Les revirements de Jassy et von Ahn révèlent un indice supplémentaire : l’instabilité même de cette narration suggère qu’elle ne repose pas sur des fondations solides. Un discours ancré dans l’opérationnel tiendrait mieux.
Trois signaux pour clarifier
La vérité émergerait de trois indicateurs concrets :
Publication de rapports d’impact internes détaillant le retour sur investissement réel de l’IA par entreprise.
Étude indépendante quantifiant quelle fraction des 54 000 suppressions correspond à de l’IA réellement déployée et fonctionnelle.
Constance du discours en 2026 : si les CEOs continuent à affiner et préciser leurs claims d’IA, cela suggère une causalité réelle.

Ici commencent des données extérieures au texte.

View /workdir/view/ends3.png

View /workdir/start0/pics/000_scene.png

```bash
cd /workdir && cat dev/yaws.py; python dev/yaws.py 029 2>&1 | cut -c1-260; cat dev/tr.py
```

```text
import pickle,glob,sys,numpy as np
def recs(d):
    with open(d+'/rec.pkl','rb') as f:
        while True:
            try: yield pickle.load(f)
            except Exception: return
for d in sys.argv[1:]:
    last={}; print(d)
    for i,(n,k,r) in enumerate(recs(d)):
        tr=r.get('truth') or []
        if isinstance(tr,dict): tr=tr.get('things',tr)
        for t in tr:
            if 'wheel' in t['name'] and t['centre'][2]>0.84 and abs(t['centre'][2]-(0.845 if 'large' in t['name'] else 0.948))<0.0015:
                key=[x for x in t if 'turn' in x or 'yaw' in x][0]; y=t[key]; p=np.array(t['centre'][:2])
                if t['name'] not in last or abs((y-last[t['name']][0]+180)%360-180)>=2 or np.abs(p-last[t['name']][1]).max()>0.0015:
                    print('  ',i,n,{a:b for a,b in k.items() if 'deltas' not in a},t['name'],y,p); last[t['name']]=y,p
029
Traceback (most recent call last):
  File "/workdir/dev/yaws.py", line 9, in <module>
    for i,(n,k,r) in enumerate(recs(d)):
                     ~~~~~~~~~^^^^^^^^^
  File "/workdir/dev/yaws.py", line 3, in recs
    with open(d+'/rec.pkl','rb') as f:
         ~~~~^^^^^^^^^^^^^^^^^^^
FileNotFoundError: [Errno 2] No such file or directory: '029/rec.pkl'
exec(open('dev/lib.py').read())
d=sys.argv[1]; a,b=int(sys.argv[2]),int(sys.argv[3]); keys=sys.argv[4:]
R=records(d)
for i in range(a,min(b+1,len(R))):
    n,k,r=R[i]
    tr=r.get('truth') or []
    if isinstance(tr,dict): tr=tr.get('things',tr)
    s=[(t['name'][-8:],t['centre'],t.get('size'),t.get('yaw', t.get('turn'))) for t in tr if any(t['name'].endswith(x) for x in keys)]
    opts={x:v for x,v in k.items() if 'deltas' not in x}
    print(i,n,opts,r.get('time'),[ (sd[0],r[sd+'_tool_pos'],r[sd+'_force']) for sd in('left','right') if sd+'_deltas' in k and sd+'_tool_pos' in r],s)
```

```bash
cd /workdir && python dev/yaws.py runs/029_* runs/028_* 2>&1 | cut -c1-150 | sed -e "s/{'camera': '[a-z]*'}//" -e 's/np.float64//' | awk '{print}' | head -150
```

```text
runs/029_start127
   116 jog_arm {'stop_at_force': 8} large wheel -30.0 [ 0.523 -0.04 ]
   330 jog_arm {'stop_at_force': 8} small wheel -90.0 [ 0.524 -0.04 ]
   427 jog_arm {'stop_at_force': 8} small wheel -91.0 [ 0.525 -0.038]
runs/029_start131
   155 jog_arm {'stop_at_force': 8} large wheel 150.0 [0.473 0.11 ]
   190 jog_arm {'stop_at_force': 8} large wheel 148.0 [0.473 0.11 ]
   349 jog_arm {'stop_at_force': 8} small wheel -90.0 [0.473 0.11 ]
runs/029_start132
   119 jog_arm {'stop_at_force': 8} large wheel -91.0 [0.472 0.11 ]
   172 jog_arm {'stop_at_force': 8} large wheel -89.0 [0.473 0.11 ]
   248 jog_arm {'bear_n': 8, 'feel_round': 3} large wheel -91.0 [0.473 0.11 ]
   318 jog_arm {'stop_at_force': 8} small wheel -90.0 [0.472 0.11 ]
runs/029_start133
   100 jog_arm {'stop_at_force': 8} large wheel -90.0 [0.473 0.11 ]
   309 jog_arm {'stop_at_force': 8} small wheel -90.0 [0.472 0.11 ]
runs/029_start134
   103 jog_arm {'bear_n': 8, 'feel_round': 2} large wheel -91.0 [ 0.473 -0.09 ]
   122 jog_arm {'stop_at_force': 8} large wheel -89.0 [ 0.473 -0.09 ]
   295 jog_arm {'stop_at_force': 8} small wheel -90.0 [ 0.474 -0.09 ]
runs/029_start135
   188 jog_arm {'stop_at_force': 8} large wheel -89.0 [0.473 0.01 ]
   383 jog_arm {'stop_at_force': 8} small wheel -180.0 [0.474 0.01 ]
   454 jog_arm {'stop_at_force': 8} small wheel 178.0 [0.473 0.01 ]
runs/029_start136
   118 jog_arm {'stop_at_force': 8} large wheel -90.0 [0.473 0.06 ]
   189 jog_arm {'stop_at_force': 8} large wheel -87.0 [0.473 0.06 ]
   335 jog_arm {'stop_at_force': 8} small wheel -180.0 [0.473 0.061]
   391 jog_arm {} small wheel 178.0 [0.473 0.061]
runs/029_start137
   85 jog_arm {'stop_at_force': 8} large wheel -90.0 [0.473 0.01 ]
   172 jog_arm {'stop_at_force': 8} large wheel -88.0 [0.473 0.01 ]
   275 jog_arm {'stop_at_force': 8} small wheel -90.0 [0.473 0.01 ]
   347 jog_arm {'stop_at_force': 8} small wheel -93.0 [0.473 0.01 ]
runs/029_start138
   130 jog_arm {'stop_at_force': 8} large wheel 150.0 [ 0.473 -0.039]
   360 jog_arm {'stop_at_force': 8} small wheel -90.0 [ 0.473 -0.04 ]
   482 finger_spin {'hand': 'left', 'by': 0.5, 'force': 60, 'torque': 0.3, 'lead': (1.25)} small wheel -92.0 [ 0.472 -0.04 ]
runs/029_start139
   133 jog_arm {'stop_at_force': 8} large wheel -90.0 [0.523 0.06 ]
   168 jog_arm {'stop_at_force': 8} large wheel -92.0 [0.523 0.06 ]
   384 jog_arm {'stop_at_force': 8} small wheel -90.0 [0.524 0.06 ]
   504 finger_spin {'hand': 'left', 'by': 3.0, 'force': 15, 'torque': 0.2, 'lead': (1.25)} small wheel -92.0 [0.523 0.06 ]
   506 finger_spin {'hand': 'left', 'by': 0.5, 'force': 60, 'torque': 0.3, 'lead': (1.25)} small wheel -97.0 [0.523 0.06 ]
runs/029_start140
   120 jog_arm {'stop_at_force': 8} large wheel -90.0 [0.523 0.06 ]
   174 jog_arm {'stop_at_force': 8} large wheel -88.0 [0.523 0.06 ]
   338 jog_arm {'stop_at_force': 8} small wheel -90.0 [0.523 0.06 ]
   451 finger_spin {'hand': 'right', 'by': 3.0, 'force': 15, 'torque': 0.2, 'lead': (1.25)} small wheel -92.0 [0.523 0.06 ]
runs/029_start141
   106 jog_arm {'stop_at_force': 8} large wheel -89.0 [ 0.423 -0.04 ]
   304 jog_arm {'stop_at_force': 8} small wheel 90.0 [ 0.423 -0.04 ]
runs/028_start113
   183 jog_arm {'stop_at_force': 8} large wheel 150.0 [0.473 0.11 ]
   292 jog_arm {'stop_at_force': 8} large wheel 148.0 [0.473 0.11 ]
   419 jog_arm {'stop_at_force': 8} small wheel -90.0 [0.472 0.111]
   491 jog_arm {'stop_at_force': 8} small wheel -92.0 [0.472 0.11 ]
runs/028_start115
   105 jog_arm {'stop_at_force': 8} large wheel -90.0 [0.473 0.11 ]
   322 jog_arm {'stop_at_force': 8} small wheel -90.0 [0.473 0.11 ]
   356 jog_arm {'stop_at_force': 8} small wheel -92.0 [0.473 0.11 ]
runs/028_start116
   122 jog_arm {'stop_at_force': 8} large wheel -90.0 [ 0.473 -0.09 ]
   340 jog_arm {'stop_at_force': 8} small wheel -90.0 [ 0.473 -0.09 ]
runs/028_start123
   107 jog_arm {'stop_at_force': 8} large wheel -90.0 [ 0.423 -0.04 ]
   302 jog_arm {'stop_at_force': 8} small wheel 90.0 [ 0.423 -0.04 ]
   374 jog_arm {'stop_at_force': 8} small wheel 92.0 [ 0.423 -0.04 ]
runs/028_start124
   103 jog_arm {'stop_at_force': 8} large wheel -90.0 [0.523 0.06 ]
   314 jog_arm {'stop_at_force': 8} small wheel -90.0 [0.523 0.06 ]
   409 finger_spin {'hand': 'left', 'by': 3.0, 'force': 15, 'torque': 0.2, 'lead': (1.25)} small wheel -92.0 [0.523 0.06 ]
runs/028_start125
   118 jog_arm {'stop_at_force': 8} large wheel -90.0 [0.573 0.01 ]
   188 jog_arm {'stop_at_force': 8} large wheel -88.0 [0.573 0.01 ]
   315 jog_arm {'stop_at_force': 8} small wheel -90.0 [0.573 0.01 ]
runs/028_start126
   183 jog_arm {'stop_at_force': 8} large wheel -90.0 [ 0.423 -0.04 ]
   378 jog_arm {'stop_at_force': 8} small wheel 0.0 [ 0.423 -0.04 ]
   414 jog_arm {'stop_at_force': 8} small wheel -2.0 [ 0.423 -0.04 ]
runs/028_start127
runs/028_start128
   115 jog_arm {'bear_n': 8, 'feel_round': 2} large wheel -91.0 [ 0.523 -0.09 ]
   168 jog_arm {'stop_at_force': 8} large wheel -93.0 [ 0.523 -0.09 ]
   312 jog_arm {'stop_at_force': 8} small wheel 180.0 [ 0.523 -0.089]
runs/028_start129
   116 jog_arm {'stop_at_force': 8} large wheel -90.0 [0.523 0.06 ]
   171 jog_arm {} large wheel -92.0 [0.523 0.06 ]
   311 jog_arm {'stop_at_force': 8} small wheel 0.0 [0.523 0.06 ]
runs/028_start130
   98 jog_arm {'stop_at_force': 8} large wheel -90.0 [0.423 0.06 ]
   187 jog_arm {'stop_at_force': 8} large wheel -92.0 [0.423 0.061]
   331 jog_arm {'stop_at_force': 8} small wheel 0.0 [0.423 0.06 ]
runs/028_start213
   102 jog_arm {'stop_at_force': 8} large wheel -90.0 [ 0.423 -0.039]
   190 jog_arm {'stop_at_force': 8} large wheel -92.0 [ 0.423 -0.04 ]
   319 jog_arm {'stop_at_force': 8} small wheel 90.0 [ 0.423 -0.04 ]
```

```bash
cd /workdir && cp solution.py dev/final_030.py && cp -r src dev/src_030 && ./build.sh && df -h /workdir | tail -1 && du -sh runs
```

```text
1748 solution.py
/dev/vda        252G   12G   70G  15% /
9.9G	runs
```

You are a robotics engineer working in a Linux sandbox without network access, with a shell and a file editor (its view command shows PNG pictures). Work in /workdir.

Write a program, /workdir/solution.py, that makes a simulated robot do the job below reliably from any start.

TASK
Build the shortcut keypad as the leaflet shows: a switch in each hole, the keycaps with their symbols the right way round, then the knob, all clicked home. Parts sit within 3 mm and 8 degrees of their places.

S’ils changent de direction, cela conforte la thèse de la rationalisation post-hoc.
Conclusion
D’ici là, le chiffre de 54 000 reste inscrit dans le registre des raisons officielles. Les moteurs réels attendent toujours d’être nommés.
FAQ
Qu'est-ce que le "AI washing" ?
Invoquer l’IA pour légitimer des décisions financières ou de réduction des coûts, sans que la technologie soit réellement responsable des changements.
Combien de licenciements ont été attribués à l'IA en 2025 ?
54 000 suppressions d’emplois, selon le cabinet Challenger, Gray & Christmas — bien plus que ceux liés aux tarifs douaniers (< 8 000).
Pourquoi les CEOs invoqueraient-ils l'IA plutôt que la vraie raison ?
L’IA passe pour du progrès inévitable, tandis que les tarifs sonnent comme une critique gouvernementale et la sur-embauche comme une erreur d’hier.
Quel délai faut-il pour déployer une IA capable de remplacer un employé ?
Généralement 18 à 24 mois selon Forrester. Or, les licenciements de 2025 interviennent avant cet horizon.
Quels secteurs ont réellement vu l'IA remplacer des emplois ?
Le support client est le plus crédible, notamment chez Salesforce (réduction de 9 000 à 5 000 agents).